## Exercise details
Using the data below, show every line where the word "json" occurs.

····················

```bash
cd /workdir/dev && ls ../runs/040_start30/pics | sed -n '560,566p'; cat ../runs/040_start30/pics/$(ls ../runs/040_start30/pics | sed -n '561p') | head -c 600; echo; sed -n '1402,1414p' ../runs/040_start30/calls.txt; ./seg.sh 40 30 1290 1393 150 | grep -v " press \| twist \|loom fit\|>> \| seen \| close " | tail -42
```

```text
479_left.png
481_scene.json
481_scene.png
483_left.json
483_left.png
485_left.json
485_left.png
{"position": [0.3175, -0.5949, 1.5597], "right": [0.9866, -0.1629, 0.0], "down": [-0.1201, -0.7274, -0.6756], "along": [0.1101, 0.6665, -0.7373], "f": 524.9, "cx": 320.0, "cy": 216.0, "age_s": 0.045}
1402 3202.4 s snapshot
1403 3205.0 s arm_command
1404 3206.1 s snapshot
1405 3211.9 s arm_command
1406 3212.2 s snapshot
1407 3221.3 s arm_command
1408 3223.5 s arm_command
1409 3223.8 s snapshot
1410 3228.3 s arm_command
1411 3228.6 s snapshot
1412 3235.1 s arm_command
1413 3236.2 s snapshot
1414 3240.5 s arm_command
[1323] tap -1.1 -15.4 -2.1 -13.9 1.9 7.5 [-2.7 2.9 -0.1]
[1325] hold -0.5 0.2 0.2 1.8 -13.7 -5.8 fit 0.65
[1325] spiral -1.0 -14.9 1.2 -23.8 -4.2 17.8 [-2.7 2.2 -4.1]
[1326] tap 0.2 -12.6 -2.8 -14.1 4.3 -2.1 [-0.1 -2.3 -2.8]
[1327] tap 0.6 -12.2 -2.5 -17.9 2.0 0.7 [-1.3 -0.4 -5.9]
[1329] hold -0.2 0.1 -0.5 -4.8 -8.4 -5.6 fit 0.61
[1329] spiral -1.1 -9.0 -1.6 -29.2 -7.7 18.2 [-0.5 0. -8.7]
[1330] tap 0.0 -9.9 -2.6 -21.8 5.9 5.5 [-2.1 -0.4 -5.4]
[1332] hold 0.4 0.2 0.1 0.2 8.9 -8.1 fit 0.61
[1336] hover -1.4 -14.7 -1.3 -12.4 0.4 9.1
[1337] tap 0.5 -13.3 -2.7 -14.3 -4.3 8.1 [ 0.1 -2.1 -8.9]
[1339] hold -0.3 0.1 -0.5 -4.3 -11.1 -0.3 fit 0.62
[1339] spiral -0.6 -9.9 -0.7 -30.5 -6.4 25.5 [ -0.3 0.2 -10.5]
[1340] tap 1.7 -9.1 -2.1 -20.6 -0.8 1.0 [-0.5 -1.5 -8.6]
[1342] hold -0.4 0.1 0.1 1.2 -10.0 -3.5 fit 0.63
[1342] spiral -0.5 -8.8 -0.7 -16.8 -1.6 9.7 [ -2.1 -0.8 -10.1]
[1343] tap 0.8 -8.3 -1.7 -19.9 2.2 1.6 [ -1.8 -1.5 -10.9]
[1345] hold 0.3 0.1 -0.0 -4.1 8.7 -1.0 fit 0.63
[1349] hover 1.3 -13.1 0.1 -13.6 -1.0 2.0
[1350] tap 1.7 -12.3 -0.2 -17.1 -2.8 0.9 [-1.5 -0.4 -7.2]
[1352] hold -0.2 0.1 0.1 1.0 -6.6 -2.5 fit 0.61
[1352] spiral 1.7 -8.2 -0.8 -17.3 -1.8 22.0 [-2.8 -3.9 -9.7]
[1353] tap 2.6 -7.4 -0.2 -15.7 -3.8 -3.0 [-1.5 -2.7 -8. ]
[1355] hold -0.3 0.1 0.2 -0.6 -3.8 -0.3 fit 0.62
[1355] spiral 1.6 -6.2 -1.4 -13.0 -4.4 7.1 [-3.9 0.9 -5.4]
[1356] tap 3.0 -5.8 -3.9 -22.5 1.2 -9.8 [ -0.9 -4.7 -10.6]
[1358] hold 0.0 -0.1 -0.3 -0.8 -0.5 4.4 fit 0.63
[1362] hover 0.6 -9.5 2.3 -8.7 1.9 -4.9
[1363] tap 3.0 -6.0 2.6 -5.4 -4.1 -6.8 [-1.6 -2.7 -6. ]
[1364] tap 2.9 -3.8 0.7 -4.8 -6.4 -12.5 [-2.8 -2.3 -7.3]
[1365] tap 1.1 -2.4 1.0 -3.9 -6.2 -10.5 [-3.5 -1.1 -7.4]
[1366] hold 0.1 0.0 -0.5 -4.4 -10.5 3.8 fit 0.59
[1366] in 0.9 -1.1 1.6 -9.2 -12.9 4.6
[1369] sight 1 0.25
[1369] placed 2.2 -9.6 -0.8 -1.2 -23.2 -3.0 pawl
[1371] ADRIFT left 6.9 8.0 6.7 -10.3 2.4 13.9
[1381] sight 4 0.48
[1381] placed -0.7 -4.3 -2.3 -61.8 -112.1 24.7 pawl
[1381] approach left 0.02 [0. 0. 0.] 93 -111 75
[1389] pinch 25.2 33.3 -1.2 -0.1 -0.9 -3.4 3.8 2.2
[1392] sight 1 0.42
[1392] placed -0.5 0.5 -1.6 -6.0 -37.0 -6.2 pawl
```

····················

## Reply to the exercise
481_scene.json
483_left.json
485_left.json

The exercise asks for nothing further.